Achieving Long-Term Value Through ESG PracticesBy Lorenzo Núñez | Fri, 08/06/2021 - 11:10
Q: In regard to judicial certainty, what should be done to provide investors with peace of mind?
A: While there are a number of factors that contribute to investors’ piece of mind, the most important factor today is certainty. For the past three years, ESG goals have been incorporated into the plans of many companies and they are using these to create long-term value, which I believe is the new trend in regard to the mining business. What stakeholders are looking for is a long-term mining operation that applies ESG practices, with the certainty that the legal framework they operate under today will be the same tomorrow. This can allow companies to take more chances with their investment, thereby creating long-term value for investors.
Q: What are mining industry’s main judicial challenges and how is PwC supporting its clients in this regard?
A: One of the main challenges that companies face today relates to SAT’s fiscal policies. The government agency recently released its list of official tax industry percentages, which includes mining. This tool allows companies to look at their effective rate and compare it against the list to determine if they are clear.

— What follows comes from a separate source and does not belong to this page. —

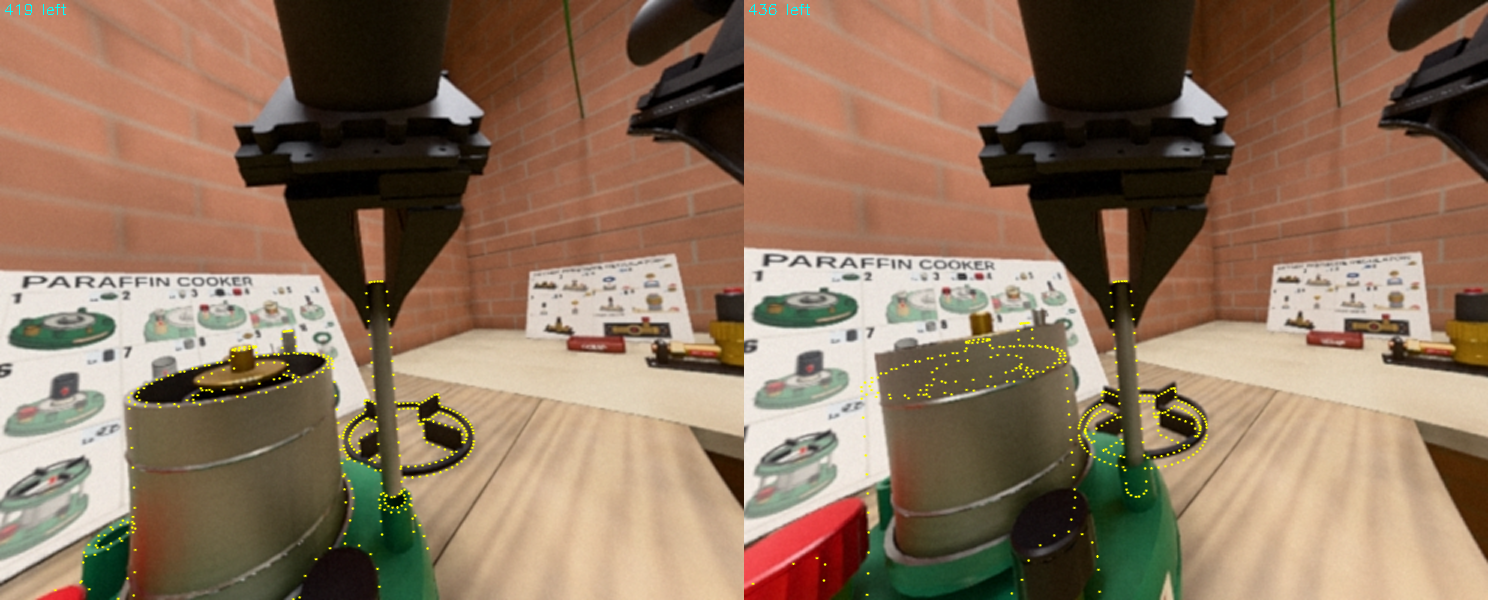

We help clients by creating a preventive strategy. In addition, we advise companies on their data management. The entire tax landscape has become more complex because companies are managing an increasing amount of information. In addition, new outsourcing restrictions are a major setback for the industry, which employs many foreign contractors. Our consulting focuses on creating solid data management technologies for our clients that enables them to develop preventive strategies, with the goal of creating a sense of stronger business certainty.
We also help our clients with the operating costs of metal prices. We always look at different ways to help reduce costs while simultaneously improving a mine’s performance. The volatility of metal prices is exclusive to the mining industry, so we place much of our focus on our client’s performance.
We also help mining companies improve their ESG goals, as well as advising them on the ideal way to communicate their practices. Mining has always considered safety an essential element in its practices, especially for staff but also for the community. Therefore, we are helping mining companies include ESG goals in all of their safety planning by helping them improve their practices. We want companies to understand that having a good ESG performance can translate into increased investment and better returns for their investors.
Q: How does PwC help mining companies with their ESG reporting and compliance?
A: One of the advantages that we have at PwC is that we are a global company. In regard to ESG, we look at other countries and analyze how their mining sectors are operating. We take that information and present it to our clients as a reference for improving their ESG performances. Sometimes companies need to see another company’s practices to understand their true value and to properly incorporate them.
Q: How does Mexico compare to Chile and Peru? What can the country learn from those jurisdictions?
A: Mexico’s GDP is a lot more diversified than that of Chile and Peru. For the South American countries, mining is a fundamental part of their economy, while it is not in Mexico. However, what we can learn from those countries is how their governments and industries collaborate with each other. These countries have encouraged mining operations to grow with incentives that Mexico has forgotten or ignored. Mining companies need to invest a hefty amount, which will not yield any returns until much later in the mine’s life cycle. Chile and Peru have allowed mining companies to deduct their taxes during the exploration phase, since they know that mining companies will take time to break even. We no longer do that in Mexico; therefore, we need to understand mining as a whole, as well as mining companies, and as a result we can attract more investment. At the end of the day, what the government needs is more money for its projects. But to get more money, the government needs to attract more money. I believe that the current administration has set its priorities on a very short list of items, while many other industries struggle with the same amount of uncertainty.
Q: What does the future of mining look like in PwC’s eyes?
A: The future of mining is about creating long-term value that revolves around ESG goals. ESG has been part of the discussion long before the pandemic but the pandemic itself served as a catalyst for ESG practices. Companies need to understand that this is the future of mining and a key component in creating value will be through a good ESG performance.
PwC works with many of the largest operators in the mining market to help them overcome regulatory challenges and guide them through legislative hurdles.